Aku pun mengikuti liturgi dengan duduk manis. Sesekali tengak-tengok kanan dan kiri. Antusiasme terhadap pengkhotbah menjadikanku tak terlalu peduli dengan banyak hal selain ingin mendengarkan isi khotbahnya. Tema yang memang sangat berkenaan dengan realitas hari ini tentang bagaimana merangkul yang lain, yang tertindas dan termarginalkan karena turunan sosial budaya yang tertanam di dalam masyarakat kita hari ini.

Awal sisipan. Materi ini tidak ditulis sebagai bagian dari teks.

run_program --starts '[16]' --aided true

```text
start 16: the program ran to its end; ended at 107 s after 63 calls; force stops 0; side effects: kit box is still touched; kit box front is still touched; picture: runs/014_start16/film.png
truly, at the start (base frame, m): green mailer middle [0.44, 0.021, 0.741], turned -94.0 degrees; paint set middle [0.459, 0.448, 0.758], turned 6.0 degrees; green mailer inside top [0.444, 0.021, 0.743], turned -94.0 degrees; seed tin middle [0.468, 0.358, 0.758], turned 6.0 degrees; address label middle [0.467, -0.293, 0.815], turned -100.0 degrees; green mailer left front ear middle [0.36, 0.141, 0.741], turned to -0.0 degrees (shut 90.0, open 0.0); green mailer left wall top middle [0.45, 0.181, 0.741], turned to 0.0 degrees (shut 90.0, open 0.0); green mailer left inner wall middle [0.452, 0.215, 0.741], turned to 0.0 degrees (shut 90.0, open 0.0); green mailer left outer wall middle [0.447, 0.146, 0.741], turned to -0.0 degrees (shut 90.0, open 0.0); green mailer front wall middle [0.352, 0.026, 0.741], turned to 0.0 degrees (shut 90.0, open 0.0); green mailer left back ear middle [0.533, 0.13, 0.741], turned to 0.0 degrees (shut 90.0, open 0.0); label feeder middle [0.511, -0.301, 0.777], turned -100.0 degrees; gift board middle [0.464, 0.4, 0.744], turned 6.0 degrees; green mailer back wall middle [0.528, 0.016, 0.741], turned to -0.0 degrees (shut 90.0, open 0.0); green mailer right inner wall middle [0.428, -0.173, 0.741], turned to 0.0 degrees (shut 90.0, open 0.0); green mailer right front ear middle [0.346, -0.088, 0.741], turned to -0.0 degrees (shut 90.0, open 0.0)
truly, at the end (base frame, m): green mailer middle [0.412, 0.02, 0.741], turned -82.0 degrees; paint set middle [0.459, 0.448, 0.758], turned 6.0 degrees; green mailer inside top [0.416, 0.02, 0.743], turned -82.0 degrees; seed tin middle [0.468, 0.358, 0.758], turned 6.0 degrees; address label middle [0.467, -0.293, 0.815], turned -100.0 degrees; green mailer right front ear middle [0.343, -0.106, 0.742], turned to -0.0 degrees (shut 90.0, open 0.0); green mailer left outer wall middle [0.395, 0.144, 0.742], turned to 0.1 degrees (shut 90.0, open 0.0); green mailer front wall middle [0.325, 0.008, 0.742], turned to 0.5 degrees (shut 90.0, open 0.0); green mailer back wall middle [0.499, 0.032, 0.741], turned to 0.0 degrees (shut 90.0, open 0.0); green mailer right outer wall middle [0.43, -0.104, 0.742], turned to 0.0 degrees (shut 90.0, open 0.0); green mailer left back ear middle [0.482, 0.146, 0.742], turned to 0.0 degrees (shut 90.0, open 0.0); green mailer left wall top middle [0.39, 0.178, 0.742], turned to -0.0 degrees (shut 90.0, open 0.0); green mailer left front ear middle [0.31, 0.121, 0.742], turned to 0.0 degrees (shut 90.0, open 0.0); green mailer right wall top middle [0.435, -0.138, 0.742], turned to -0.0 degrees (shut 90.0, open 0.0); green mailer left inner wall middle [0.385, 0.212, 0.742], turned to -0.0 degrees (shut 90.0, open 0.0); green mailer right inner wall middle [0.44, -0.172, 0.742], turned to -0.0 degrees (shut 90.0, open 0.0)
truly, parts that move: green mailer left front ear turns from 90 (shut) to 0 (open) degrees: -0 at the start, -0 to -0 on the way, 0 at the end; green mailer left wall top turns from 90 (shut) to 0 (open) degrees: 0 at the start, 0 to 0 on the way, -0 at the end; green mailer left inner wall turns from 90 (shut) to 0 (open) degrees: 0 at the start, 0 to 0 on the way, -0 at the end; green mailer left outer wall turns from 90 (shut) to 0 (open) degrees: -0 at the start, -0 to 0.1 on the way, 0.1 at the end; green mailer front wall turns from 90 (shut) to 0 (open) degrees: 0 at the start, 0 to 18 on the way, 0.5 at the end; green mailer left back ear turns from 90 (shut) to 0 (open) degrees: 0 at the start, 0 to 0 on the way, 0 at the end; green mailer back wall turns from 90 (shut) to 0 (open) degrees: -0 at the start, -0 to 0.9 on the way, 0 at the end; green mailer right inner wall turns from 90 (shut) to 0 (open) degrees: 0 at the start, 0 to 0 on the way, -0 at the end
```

Mendengarkan dan pokoknya mendengarkan betapa progresifitas gereja mula-mula melampaui zaman bahkan hingga hari ini. Mereka menyampaikan kabar baik bagi orang-orang tak mengenal suku bangsa, status sosial bahkan merangkul dan mengakui keberadaannya. Sida-sida dalam tradisi zaman itu ialah orang yang tersisihkan dari ritual keagamaan karena orang yang dikebiri dipandang tak sempurna secara biologis dan demikian secara rohaniah pula. Pada zaman itu, mustahil seorang sida-sida diperlakukan sama oleh agama. Namun, Filipus tetap membabtis si sida-sida Ethiopia. Sebab Filipus berkata: "Jika tuan percaya dengan segenap hati, boleh."

Demikian jauhnya ketertinggalan gereja hari ini dibanding jemaat mula-mula. Zaman telah mendikte gereja hari ini untuk mengurung diri di dalam perbedaan kelas sosial dan turunannya dalam banyak bentuk rupa seperti perbedaan suku, agama, jabatan, jenis kelamin, budaya, negara, orientasi seksual, ideologi dan lain sebagainya. Lalu bagaimana? Cukupkah perwujudan perdamaian, keadilan dan kasih hanya dengan bernyanyi dan bernyanyi? Bukankah progresifitas gereja mula-mula pun harus diwujudkan pada kehidupan sosial-ekonomi masyarakat kita sekarang? Dengan kemajuan ilmu dan teknologi sebagai anugerah Tuhan pada kehidupan, bukankah seharusnya progresifitas gereja mula-mula justru semakin relevan pada hari ini, bukan sebaliknya. Inilah komitmen dan tugas historis gereja dalam rangka menjadi garam dan terang.

Aku jadi teringat dengan alasanku masuk kembali ke gedung tempat sekumpulan orang bernyanyi saban minggu ini: bermazmur. Ternyata minggu ini tidak ada nyanyian mazmur, entah kenapa. Demikianlah aku tetap sangat bersyukur telah melalui hari ini. Ada amen sodara?